A Principal Lecturer at the Ghana Institute of Management and Public Administration (GIMPA), Mr Kwamena Ahwoi, has cautioned against proposal to elect District Chief Executives (DCEs), describing it as dangerous and detrimental to development.
Delivering a lecture on “One step forward, the significance of Legislative Instrument (L.I.) 1961 in MMDAS capacity building,” Mr Ahwoi said there was the need for a competent and qualified DCE to face the challenges of decentralisation and the assemblies.
Delivering the lecture at Cape Caost, Mr Ahwoi said if care was not taken, electing DCE’s could compromise efficiency for mediocrity.
He cited the case of an assembly where a conservancy labourer beat a popular lawyer in an election and described the scenario as a case of popularity against competence which is not what the assembly is looking for.
He said another area of serious concern with the election of DCE’s is discipline, respect for authority and their removal.
Mr Ahwoi said for instance in the Ashanti Region, if DCE’s were to be elected, the NDC was likely to get about only three to head the assemblies whilst in the Volta Region the likelihood was that the NDC might sweep the assemblies.
He said under such circumstances, the allegiance, discipline and respect for authority might be compromised.
Besides, it would be difficult to remove them in the event of the above reasons since they were elected and had the mandate of the people and not appointed.
He explained that it was the presence of the government appointees which had politicised the assemblies coming immediately after the 2000 elections when all government appointees were withdrawn for fear that they were appointed by the previous government and that they might not vote for government nominated DCE’s.

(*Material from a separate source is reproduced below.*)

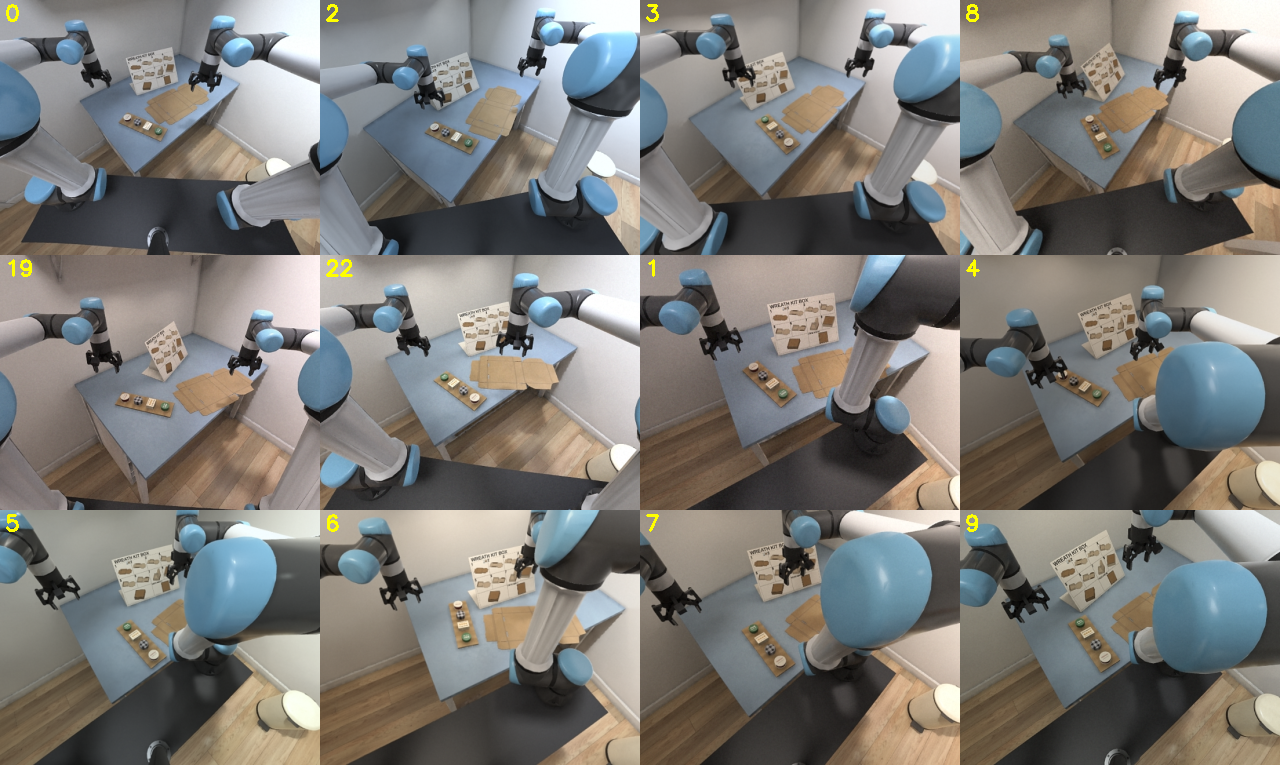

On the decentralisation, Mr Ahwoi said there were difficult practical matters that had to be confronted in implementing L.I. 1961.
He likened the decentralisation to the struggle for independence and explained that the only difference between the two was that whilst one struggle was against white rule, the struggle in the decentralisation was that the people wanted to take power themselves.
Dr George T.K. Oduro, the Director of Institute for Educational Planning and Administration of the University of Cape Coast said the politicisation of decentralisation would not help but only make the concept a talk shop instead of promoting development for a better Ghana .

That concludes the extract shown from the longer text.